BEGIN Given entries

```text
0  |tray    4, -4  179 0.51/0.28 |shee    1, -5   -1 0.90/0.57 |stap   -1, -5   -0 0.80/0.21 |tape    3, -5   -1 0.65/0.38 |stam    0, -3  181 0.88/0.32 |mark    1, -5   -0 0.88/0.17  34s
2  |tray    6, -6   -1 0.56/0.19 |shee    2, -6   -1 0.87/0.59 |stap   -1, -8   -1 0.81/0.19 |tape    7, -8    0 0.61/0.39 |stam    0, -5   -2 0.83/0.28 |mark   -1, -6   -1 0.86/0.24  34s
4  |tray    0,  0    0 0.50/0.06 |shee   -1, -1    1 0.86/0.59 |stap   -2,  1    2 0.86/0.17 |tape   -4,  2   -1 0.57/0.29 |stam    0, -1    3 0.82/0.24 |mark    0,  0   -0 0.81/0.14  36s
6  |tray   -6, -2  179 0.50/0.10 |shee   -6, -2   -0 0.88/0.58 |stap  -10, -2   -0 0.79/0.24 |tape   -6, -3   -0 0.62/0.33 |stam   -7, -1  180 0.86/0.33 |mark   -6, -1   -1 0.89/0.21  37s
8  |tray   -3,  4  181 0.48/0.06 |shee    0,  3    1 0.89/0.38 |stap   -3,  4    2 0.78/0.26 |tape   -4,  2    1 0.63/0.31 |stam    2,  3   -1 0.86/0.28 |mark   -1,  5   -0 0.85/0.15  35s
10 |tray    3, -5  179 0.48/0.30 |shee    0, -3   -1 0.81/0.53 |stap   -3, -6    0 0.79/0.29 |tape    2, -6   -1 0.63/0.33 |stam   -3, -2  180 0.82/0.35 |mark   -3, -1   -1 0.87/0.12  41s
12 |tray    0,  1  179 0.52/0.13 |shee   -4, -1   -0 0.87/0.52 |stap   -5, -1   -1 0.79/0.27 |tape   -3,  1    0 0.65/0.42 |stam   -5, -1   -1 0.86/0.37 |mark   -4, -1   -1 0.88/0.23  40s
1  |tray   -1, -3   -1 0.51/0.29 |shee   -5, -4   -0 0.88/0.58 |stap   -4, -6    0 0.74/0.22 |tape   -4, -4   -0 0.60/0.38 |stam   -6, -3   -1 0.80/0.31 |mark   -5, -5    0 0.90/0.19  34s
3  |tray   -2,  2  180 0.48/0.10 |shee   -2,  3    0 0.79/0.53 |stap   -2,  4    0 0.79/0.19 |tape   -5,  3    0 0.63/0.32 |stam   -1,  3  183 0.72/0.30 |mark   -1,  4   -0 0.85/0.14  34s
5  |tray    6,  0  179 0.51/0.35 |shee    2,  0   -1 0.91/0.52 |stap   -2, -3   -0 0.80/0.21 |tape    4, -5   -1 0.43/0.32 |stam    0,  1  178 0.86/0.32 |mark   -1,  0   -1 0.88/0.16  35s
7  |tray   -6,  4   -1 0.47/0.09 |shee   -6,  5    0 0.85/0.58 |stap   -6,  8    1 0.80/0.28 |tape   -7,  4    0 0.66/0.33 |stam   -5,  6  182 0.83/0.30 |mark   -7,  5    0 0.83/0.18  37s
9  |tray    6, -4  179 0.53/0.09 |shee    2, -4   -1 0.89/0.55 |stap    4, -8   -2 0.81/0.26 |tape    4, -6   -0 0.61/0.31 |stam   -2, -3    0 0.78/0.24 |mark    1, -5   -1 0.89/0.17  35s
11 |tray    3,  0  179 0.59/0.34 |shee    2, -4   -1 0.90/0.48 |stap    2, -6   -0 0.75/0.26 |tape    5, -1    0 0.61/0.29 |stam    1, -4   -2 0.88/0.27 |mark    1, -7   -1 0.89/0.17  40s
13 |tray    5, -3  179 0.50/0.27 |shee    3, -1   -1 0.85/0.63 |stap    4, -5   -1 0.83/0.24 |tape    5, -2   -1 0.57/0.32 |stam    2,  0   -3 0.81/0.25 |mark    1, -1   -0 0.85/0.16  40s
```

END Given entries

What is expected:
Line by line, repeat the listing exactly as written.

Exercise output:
```text
0  |tray    4, -4  179 0.51/0.28 |shee    1, -5   -1 0.90/0.57 |stap   -1, -5   -0 0.80/0.21 |tape    3, -5   -1 0.65/0.38 |stam    0, -3  181 0.88/0.32 |mark    1, -5   -0 0.88/0.17  34s
2  |tray    6, -6   -1 0.56/0.19 |shee    2, -6   -1 0.87/0.59 |stap   -1, -8   -1 0.81/0.19 |tape    7, -8    0 0.61/0.39 |stam    0, -5   -2 0.83/0.28 |mark   -1, -6   -1 0.86/0.24  34s
4  |tray    0,  0    0 0.50/0.06 |shee   -1, -1    1 0.86/0.59 |stap   -2,  1    2 0.86/0.17 |tape   -4,  2   -1 0.57/0.29 |stam    0, -1    3 0.82/0.24 |mark    0,  0   -0 0.81/0.14  36s
6  |tray   -6, -2  179 0.50/0.10 |shee   -6, -2   -0 0.88/0.58 |stap  -10, -2   -0 0.79/0.24 |tape   -6, -3   -0 0.62/0.33 |stam   -7, -1  180 0.86/0.33 |mark   -6, -1   -1 0.89/0.21  37s
8  |tray   -3,  4  181 0.48/0.06 |shee    0,  3    1 0.89/0.38 |stap   -3,  4    2 0.78/0.26 |tape   -4,  2    1 0.63/0.31 |stam    2,  3   -1 0.86/0.28 |mark   -1,  5   -0 0.85/0.15  35s
10 |tray    3, -5  179 0.48/0.30 |shee    0, -3   -1 0.81/0.53 |stap   -3, -6    0 0.79/0.29 |tape    2, -6   -1 0.63/0.33 |stam   -3, -2  180 0.82/0.35 |mark   -3, -1   -1 0.87/0.12  41s
12 |tray    0,  1  179 0.52/0.13 |shee   -4, -1   -0 0.87/0.52 |stap   -5, -1   -1 0.79/0.27 |tape   -3,  1    0 0.65/0.42 |stam   -5, -1   -1 0.86/0.37 |mark   -4, -1   -1 0.88/0.23  40s
1  |tray   -1, -3   -1 0.51/0.29 |shee   -5, -4   -0 0.88/0.58 |stap   -4, -6    0 0.74/0.22 |tape   -4, -4   -0 0.60/0.38 |stam   -6, -3   -1 0.80/0.31 |mark   -5, -5    0 0.90/0.19  34s
3  |tray   -2,  2  180 0.48/0.10 |shee   -2,  3    0 0.79/0.53 |stap   -2,  4    0 0.79/0.19 |tape   -5,  3    0 0.63/0.32 |stam   -1,  3  183 0.72/0.30 |mark   -1,  4   -0 0.85/0.14  34s
5  |tray    6,  0  179 0.51/0.35 |shee    2,  0   -1 0.91/0.52 |stap   -2, -3   -0 0.80/0.21 |tape    4, -5   -1 0.43/0.32 |stam    0,  1  178 0.86/0.32 |mark   -1,  0   -1 0.88/0.16  35s
7  |tray   -6,  4   -1 0.47/0.09 |shee   -6,  5    0 0.85/0.58 |stap   -6,  8    1 0.80/0.28 |tape   -7,  4    0 0.66/0.33 |stam   -5,  6  182 0.83/0.30 |mark   -7,  5    0 0.83/0.18  37s
9  |tray    6, -4  179 0.53/0.09 |shee    2, -4   -1 0.89/0.55 |stap    4, -8   -2 0.81/0.26 |tape    4, -6   -0 0.61/0.31 |stam   -2, -3    0 0.78/0.24 |mark    1, -5   -1 0.89/0.17  35s
11 |tray    3,  0  179 0.59/0.34 |shee    2, -4   -1 0.90/0.48 |stap    2, -6   -0 0.75/0.26 |tape    5, -1    0 0.61/0.29 |stam    1, -4   -2 0.88/0.27 |mark    1, -7   -1 0.89/0.17  40s
13 |tray    5, -3  179 0.50/0.27 |shee    3, -1   -1 0.85/0.63 |stap    4, -5   -1 0.83/0.24 |tape    5, -2   -1 0.57/0.32 |stam    2,  0   -3 0.81/0.25 |mark    1, -1   -0 0.85/0.16  40s
```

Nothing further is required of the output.